Au cours d’un bref séjour (deux jours) au programme bien rempli, Axel Urgin a rencontré hier après-midi des syndicalistes. Il était hier soir au campus du Moufia pour une conférence sur l’Outre-mer et la Constitution européenne (voir ci-contre) . Il anime aujourd’hui à l’Archipel, à 15h, une conférence à laquelle sont conviés notamment des chefs d’entreprise.

P. David


Jacques Chirac sur RFO : le retour de “la voix de son maître”

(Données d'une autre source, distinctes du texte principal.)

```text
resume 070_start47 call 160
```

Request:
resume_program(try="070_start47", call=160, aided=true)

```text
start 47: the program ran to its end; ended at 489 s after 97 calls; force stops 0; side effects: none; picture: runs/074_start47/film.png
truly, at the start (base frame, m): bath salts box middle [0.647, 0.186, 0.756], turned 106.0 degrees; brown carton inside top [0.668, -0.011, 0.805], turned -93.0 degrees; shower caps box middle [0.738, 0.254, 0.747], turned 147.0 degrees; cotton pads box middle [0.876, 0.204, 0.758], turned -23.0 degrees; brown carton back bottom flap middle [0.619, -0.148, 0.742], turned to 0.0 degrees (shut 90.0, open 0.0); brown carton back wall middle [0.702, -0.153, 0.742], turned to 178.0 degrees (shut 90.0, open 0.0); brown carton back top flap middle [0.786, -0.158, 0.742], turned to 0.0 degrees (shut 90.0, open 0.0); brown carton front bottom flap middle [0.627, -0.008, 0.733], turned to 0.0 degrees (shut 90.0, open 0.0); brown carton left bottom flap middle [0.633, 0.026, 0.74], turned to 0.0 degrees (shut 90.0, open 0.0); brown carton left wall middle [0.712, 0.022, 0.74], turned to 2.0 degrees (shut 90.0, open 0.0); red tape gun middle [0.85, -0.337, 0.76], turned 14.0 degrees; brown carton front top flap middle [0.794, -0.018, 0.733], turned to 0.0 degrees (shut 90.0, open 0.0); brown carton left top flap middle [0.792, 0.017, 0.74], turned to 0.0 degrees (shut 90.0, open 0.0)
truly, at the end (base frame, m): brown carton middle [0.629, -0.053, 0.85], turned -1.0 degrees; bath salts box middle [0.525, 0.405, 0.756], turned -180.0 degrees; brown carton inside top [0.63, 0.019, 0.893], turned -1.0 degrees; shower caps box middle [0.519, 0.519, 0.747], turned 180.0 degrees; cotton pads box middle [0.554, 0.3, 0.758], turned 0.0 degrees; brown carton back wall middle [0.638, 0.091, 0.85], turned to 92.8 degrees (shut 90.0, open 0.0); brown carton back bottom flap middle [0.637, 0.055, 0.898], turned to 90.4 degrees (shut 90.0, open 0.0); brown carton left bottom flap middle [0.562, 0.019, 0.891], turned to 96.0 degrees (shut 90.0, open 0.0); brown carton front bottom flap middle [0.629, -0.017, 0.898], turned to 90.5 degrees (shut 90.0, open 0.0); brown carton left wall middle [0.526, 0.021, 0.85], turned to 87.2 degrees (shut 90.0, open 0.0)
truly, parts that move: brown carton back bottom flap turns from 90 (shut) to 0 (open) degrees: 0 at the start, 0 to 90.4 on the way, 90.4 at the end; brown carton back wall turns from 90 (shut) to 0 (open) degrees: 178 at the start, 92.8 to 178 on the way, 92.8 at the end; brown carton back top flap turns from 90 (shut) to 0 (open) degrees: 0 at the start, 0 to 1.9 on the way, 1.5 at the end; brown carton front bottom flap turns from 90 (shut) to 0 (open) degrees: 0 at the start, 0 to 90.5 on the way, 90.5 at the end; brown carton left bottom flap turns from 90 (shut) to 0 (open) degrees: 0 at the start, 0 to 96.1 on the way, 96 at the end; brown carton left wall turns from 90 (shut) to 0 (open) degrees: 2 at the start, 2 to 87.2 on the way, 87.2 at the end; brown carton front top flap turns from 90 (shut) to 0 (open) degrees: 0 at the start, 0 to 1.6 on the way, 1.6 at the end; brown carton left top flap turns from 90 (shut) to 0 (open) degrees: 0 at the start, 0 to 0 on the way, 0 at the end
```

Le président intervient ce soir, sur Télé-Réunion, pour faire campagne pour le “Oui”. Sans contradicteurs, comme du temps où Michel Debré verrouillait l’audiovisuel ultramarin. Axel Urgin dénonce dans cette intervention un abus "inadmissible à trois niveaux" :
D’une part, cette émission "a été préparée dans le plus grand secret". Elle n’a été connue que trois jours avant sa diffusion, contrairement à la première intervention télévisée du président, annoncée quinze jours avant.
"Les journalistes accrédités d’ordinaire ont été écartés", et c’est "un Réunionnais de Polynésie", trié sur le volet, qui interrogera le président. Enfin, cette intervention se produit pendant la campagne officielle et il n’est proposé l’équivalent à aucun partisan du “non”.
C’est un abus supplémentaire du déséquilibre médiatique dans cette campagne.